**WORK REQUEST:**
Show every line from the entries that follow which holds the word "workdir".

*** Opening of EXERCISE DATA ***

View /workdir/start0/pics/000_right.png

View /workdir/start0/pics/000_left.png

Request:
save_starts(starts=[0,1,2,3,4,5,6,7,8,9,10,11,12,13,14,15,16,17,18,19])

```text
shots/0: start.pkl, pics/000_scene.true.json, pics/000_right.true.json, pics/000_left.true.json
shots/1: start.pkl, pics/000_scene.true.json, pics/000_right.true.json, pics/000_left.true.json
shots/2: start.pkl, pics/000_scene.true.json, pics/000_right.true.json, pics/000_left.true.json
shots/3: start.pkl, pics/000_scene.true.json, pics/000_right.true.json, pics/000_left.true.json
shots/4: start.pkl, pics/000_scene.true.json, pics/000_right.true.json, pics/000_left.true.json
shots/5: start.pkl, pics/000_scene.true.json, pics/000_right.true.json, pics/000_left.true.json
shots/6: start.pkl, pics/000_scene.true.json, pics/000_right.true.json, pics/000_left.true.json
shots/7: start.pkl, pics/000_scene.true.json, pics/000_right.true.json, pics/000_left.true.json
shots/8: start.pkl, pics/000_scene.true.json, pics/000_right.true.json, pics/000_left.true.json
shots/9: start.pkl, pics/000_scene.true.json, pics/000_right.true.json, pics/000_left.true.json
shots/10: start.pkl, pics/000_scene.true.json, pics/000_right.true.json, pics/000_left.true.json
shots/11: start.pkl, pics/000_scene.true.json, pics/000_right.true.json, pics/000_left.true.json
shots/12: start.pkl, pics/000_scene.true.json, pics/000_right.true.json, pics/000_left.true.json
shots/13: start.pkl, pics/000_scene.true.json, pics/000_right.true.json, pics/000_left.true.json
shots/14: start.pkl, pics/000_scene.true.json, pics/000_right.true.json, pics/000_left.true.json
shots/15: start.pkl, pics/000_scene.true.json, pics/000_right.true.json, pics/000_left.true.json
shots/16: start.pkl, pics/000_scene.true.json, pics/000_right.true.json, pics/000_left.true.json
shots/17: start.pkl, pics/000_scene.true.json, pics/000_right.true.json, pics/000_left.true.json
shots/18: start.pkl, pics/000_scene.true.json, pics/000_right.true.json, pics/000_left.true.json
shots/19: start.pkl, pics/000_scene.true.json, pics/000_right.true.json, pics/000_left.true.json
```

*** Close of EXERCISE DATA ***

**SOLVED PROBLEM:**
View /workdir/start0/pics/000_right.png
View /workdir/start0/pics/000_left.png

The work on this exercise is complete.